Without being invited to do so, Felter sat down on the couch, laid the attaché case on the coffee table, and worked its combination lock. He took out a sealed envelope and handed it to the admiral.
“My orders, Admiral,” he said.
The admiral tore it open. There was a single sheet of paper inside, crisp white paper on which was imprinted THE WHITE HOUSE, WASHINGTON. The admiral read it.
“I’m at your orders, sir,” he said. “May I suggest that I send for the captain?”
“I think that would be a good idea, sir,” Felter said.
“Admiral,” the taller one said. “Do you suppose I could have some of that coffee?”
“By all means, Colonel. Forgive me,” the admiral said. He picked up the silver pot and poured the coffee himself.
A Marine guard appeared with the lost green beret. On his heels came the captain. The admiral first handed the captain the original message (the one he had folded and put in his pocket) and then the letter bearing the signature of the President of the United States.

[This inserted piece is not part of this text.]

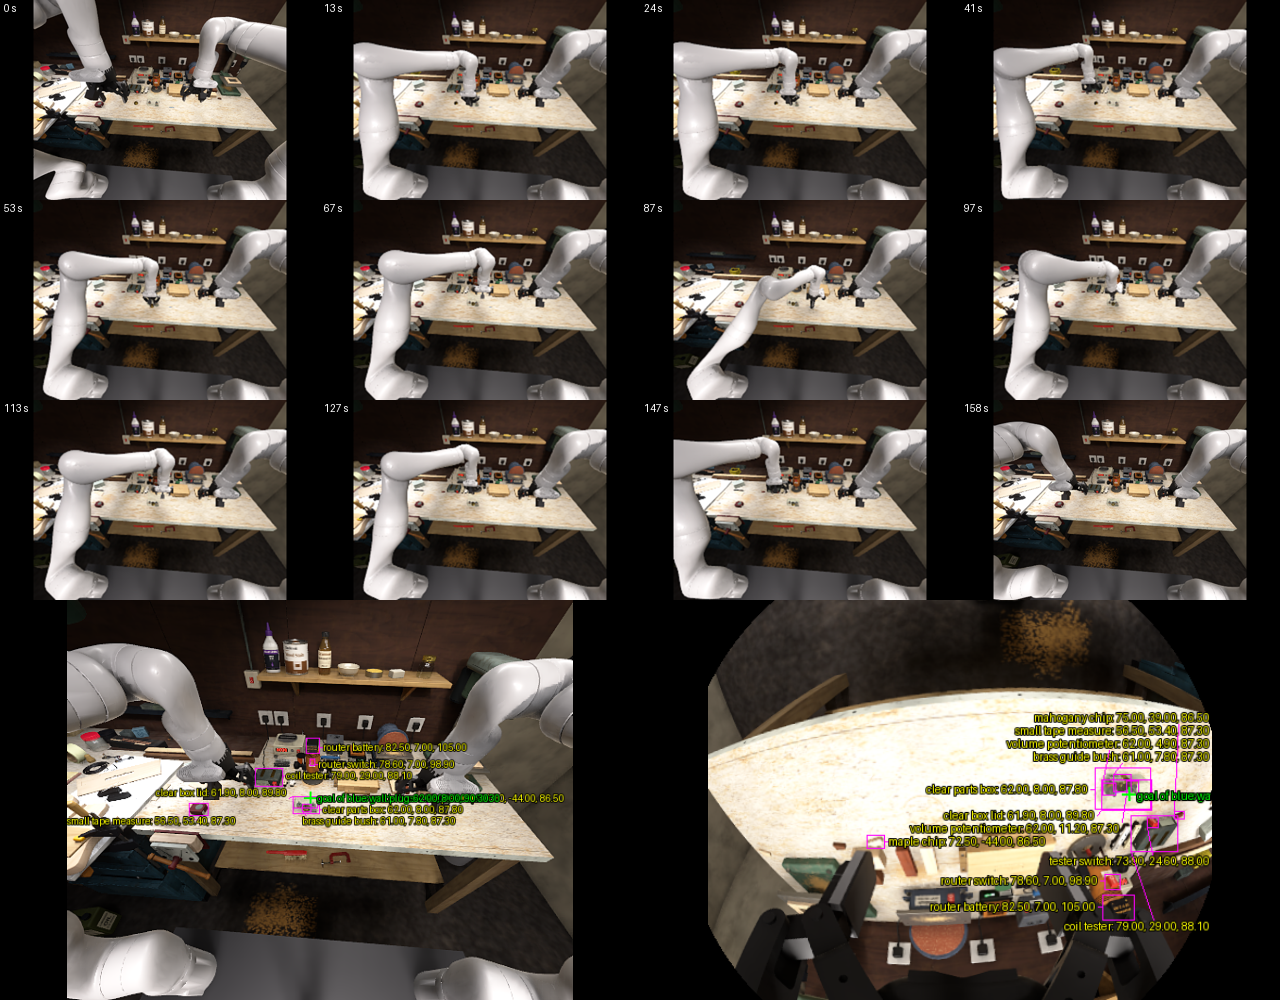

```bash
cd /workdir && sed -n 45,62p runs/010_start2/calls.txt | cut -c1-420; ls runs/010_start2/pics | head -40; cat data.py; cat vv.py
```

“May I inquire, Colonel,” the captain asked, “the nature of Operation Monte Cristo?”
“We’re going to go get the guys out of the Hanoi Hilton, Captain,” Craig Lowell said.
“I heard that was going to be a Marine landing,” the admiral said.
“Let’s hope,” Felter said, “that Hanoi thinks the same thing.”
(Two)
Fifty minutes after the Grumman was jerked to a stop on the deck of the Forrestal, two Army Vertol Chinook helicopters appeared off her stern no more than three hundred feet off the sea. Flying no further than one hundred feet apart, they approached the flight deck cautiously, creeping over the trailing edge. Their airspeed indicators showed thirty-five knots. But since the Forrestal was headed into a ten-knot wind while she made twenty knots, the helicopters were actually making five knots relative to her landing deck.
Almost at the same time, they flared and touched down. Immediately, crewmen rushed to them, and a half dozen Marines in khakis ran out from a hatch in the superstructure and formed a curved rank at the rear doors of the machines. The scream of the rotor brake could be heard over the dying whine of the engines.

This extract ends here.